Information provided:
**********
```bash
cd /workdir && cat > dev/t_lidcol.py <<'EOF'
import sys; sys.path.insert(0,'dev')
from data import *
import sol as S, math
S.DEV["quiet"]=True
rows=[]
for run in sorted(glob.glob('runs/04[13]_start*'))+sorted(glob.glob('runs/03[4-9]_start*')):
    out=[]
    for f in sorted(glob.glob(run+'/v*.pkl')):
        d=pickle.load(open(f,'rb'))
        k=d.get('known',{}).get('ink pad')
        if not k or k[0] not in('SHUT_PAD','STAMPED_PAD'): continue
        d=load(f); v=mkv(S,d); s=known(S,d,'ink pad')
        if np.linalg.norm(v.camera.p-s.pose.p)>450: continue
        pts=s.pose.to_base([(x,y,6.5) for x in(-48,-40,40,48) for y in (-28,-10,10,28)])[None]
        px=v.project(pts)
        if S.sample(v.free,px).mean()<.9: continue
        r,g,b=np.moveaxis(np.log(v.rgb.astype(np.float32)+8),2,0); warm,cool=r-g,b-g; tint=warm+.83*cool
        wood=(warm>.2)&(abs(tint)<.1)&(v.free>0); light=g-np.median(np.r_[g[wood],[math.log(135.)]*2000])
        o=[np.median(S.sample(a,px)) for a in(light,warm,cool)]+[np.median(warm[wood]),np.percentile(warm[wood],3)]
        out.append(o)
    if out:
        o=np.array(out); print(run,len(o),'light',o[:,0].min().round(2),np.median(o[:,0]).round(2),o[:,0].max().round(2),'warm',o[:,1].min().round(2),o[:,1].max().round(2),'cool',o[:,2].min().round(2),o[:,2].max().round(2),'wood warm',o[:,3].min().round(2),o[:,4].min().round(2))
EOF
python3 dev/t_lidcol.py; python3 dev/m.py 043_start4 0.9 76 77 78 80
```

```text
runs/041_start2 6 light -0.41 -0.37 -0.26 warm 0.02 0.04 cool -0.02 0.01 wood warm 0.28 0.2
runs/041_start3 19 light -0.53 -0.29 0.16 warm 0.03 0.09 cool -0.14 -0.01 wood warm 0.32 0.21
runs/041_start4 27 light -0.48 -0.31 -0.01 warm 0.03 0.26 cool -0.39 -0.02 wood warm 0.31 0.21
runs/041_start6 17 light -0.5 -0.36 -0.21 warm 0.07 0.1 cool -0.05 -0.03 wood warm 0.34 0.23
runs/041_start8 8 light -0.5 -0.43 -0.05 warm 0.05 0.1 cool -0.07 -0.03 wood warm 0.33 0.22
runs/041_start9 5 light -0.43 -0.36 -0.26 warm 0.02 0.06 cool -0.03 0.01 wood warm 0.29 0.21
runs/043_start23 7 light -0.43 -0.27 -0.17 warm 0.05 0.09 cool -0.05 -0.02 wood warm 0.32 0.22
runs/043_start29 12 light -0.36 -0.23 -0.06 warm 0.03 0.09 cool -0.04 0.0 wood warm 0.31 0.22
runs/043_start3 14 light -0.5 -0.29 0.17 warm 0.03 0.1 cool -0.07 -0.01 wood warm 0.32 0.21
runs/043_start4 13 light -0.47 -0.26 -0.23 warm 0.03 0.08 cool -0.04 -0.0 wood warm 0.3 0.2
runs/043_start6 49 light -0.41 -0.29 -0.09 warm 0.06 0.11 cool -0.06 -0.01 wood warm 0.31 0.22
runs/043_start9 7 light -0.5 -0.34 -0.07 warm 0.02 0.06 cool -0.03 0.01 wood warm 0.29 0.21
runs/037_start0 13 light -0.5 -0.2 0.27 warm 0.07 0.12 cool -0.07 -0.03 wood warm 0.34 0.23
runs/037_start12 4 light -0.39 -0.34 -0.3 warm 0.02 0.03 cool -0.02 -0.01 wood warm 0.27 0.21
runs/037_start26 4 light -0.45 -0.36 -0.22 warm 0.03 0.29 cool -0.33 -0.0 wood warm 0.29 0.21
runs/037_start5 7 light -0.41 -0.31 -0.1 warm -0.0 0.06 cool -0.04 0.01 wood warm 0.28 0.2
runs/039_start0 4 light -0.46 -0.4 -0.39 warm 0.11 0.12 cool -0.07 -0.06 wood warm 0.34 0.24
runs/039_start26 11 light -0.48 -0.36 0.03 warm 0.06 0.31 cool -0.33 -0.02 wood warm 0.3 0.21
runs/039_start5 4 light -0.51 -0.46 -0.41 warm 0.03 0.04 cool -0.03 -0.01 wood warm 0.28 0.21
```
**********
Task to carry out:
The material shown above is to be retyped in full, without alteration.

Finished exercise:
```bash
cd /workdir && cat > dev/t_lidcol.py <<'EOF'
import sys; sys.path.insert(0,'dev')
from data import *
import sol as S, math
S.DEV["quiet"]=True
rows=[]
for run in sorted(glob.glob('runs/04[13]_start*'))+sorted(glob.glob('runs/03[4-9]_start*')):
    out=[]
    for f in sorted(glob.glob(run+'/v*.pkl')):
        d=pickle.load(open(f,'rb'))
        k=d.get('known',{}).get('ink pad')
        if not k or k[0] not in('SHUT_PAD','STAMPED_PAD'): continue
        d=load(f); v=mkv(S,d); s=known(S,d,'ink pad')
        if np.linalg.norm(v.camera.p-s.pose.p)>450: continue
        pts=s.pose.to_base([(x,y,6.5) for x in(-48,-40,40,48) for y in (-28,-10,10,28)])[None]
        px=v.project(pts)
        if S.sample(v.free,px).mean()<.9: continue
        r,g,b=np.moveaxis(np.log(v.rgb.astype(np.float32)+8),2,0); warm,cool=r-g,b-g; tint=warm+.83*cool
        wood=(warm>.2)&(abs(tint)<.1)&(v.free>0); light=g-np.median(np.r_[g[wood],[math.log(135.)]*2000])
        o=[np.median(S.sample(a,px)) for a in(light,warm,cool)]+[np.median(warm[wood]),np.percentile(warm[wood],3)]
        out.append(o)
    if out:
        o=np.array(out); print(run,len(o),'light',o[:,0].min().round(2),np.median(o[:,0]).round(2),o[:,0].max().round(2),'warm',o[:,1].min().round(2),o[:,1].max().round(2),'cool',o[:,2].min().round(2),o[:,2].max().round(2),'wood warm',o[:,3].min().round(2),o[:,4].min().round(2))
EOF
python3 dev/t_lidcol.py; python3 dev/m.py 043_start4 0.9 76 77 78 80
```

```text
runs/041_start2 6 light -0.41 -0.37 -0.26 warm 0.02 0.04 cool -0.02 0.01 wood warm 0.28 0.2
runs/041_start3 19 light -0.53 -0.29 0.16 warm 0.03 0.09 cool -0.14 -0.01 wood warm 0.32 0.21
runs/041_start4 27 light -0.48 -0.31 -0.01 warm 0.03 0.26 cool -0.39 -0.02 wood warm 0.31 0.21
runs/041_start6 17 light -0.5 -0.36 -0.21 warm 0.07 0.1 cool -0.05 -0.03 wood warm 0.34 0.23
runs/041_start8 8 light -0.5 -0.43 -0.05 warm 0.05 0.1 cool -0.07 -0.03 wood warm 0.33 0.22
runs/041_start9 5 light -0.43 -0.36 -0.26 warm 0.02 0.06 cool -0.03 0.01 wood warm 0.29 0.21
runs/043_start23 7 light -0.43 -0.27 -0.17 warm 0.05 0.09 cool -0.05 -0.02 wood warm 0.32 0.22
runs/043_start29 12 light -0.36 -0.23 -0.06 warm 0.03 0.09 cool -0.04 0.0 wood warm 0.31 0.22
runs/043_start3 14 light -0.5 -0.29 0.17 warm 0.03 0.1 cool -0.07 -0.01 wood warm 0.32 0.21
runs/043_start4 13 light -0.47 -0.26 -0.23 warm 0.03 0.08 cool -0.04 -0.0 wood warm 0.3 0.2
runs/043_start6 49 light -0.41 -0.29 -0.09 warm 0.06 0.11 cool -0.06 -0.01 wood warm 0.31 0.22
runs/043_start9 7 light -0.5 -0.34 -0.07 warm 0.02 0.06 cool -0.03 0.01 wood warm 0.29 0.21
runs/037_start0 13 light -0.5 -0.2 0.27 warm 0.07 0.12 cool -0.07 -0.03 wood warm 0.34 0.23
runs/037_start12 4 light -0.39 -0.34 -0.3 warm 0.02 0.03 cool -0.02 -0.01 wood warm 0.27 0.21
runs/037_start26 4 light -0.45 -0.36 -0.22 warm 0.03 0.29 cool -0.33 -0.0 wood warm 0.29 0.21
runs/037_start5 7 light -0.41 -0.31 -0.1 warm -0.0 0.06 cool -0.04 0.01 wood warm 0.28 0.2
runs/039_start0 4 light -0.46 -0.4 -0.39 warm 0.11 0.12 cool -0.07 -0.06 wood warm 0.34 0.24
runs/039_start26 11 light -0.48 -0.36 0.03 warm 0.06 0.31 cool -0.33 -0.02 wood warm 0.3 0.21
runs/039_start5 4 light -0.51 -0.46 -0.41 warm 0.03 0.04 cool -0.03 -0.01 wood warm 0.28 0.21
```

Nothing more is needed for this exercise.